La mia famiglia, fatta di moglie e tre figli, continuamente disconosce questa mia presunta regalità. Questo avviene quando pensano o agiscono in modo diverso da come farei io, secondo criteri che a me, ovviamente, sembrano irragionevoli. Continuamente mi sento spodestato dall’alterità di chi mi sta vicino. Loro non riconoscono il mio essere «speciale», il mio meritarmi di sedere alla destra del Maestro nella gloria. Non lo fanno… e hanno ragione loro. La famiglia, infatti, è il miglior antidoto che esista ai nostri velenosi deliri narcisistici. È la scogliera sulla quale va a infrangersi la nostra illusione di essere speciali, di avere la ragione costitutivamente dalla nostra parte. Ci ricorda che non siamo noi coloro a cui spetta il diritto di concedersi i posti d’onore.
Gesù mi ricorda che posso stare nella relazione con mia moglie e i miei figli in due modi: o come i governanti o come il Figlio dell’uomo. Come i governanti, vale a dire provando a impormi sulla mia famiglia, discutendo, ribadendo il mio «giusto» pensiero fino ad arrivare a dominare l’altro opprimendolo. Sappiamo bene che per dominare una nazione non c’è solo la via della forza militare (il che, a livello famigliare, equivale a usare dei modi forti e impositivi), ma anche la subdola modalità del clientelismo (in famiglia: faccio fare quello che vuole a mio figlio, in modo da poterlo avere dalla mia parte), quella della manipolazione comunicativa (dico a mia moglie quello che si aspetta in modo da «tenerla buona»), quella che fa leva sul benessere economico (se soddisfo ogni capriccio dei componenti della mia famiglia, essi saranno più benevoli nei miei confronti).

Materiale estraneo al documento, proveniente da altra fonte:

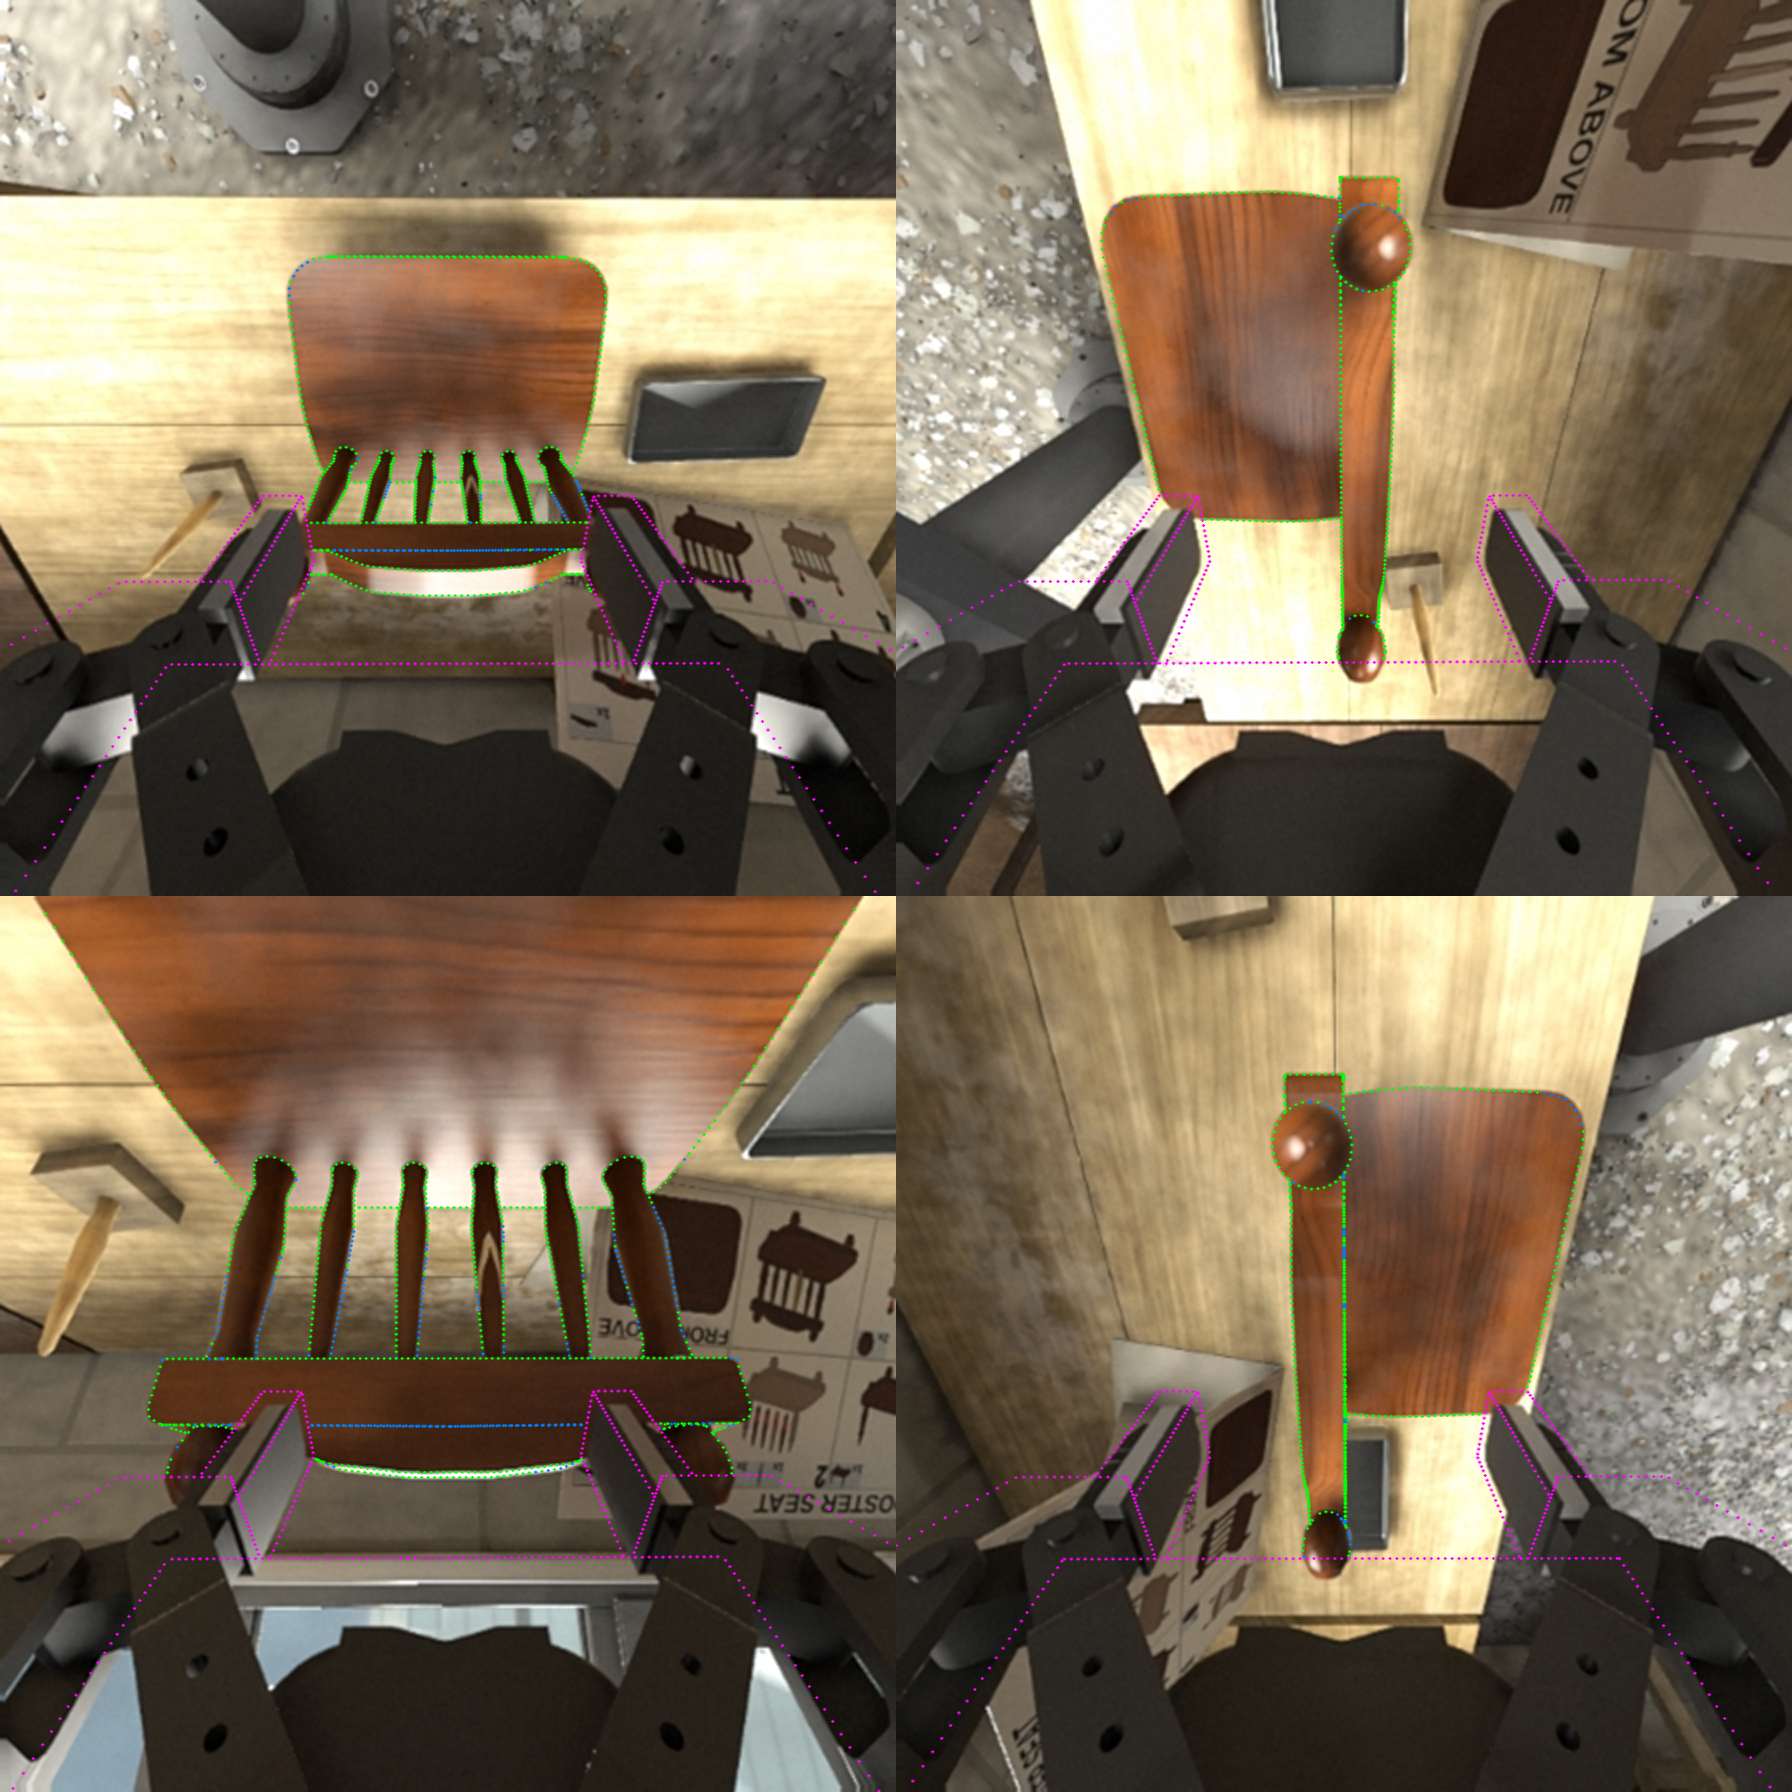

Oppure posso fare come il Figlio dell’uomo, svuotando me stesso da me stesso, mettendomi a servire la mia famiglia, rinunciando alla libertà di decidere se fare o non fare quel servizio ma facendolo e basta. Nelle discussioni in cui penso di aver ragione, smettendo di provare ad averla vinta, lasciando così che l’altro possa uscirne ancora con la sua idea integra. Tutto questo non significa che devo lasciar fare ai miei figli adolescenti tutto quello che vogliono, trasformandomi in una sorta di loro dipendente non stipendiato, ma che posso, pur continuando la mia opera educativa di padre, lasciare che loro siano quello che sono per l’età che hanno, senza pretendere che si conformino a quello che dico io solo perché lo dico io.
Questo brano del Vangelo mi mette quindi profondamente in discussione, perché mi costringe a ridimensionarmi, a imparare a servire gratuitamente, senza che l’altro se lo meriti, mi costringe a non sentirmi speciale. Questo brano mi offre l’occasione di imparare a donare la mia vita, smettendo di pretendere di ricevere affetto perché me lo merito, ma anzi diventando «grande» amando mia moglie e i miei figli, servendoli. Non sempre ci si riesce, ma si può sempre ripartire, ogni giorno, di nuovo.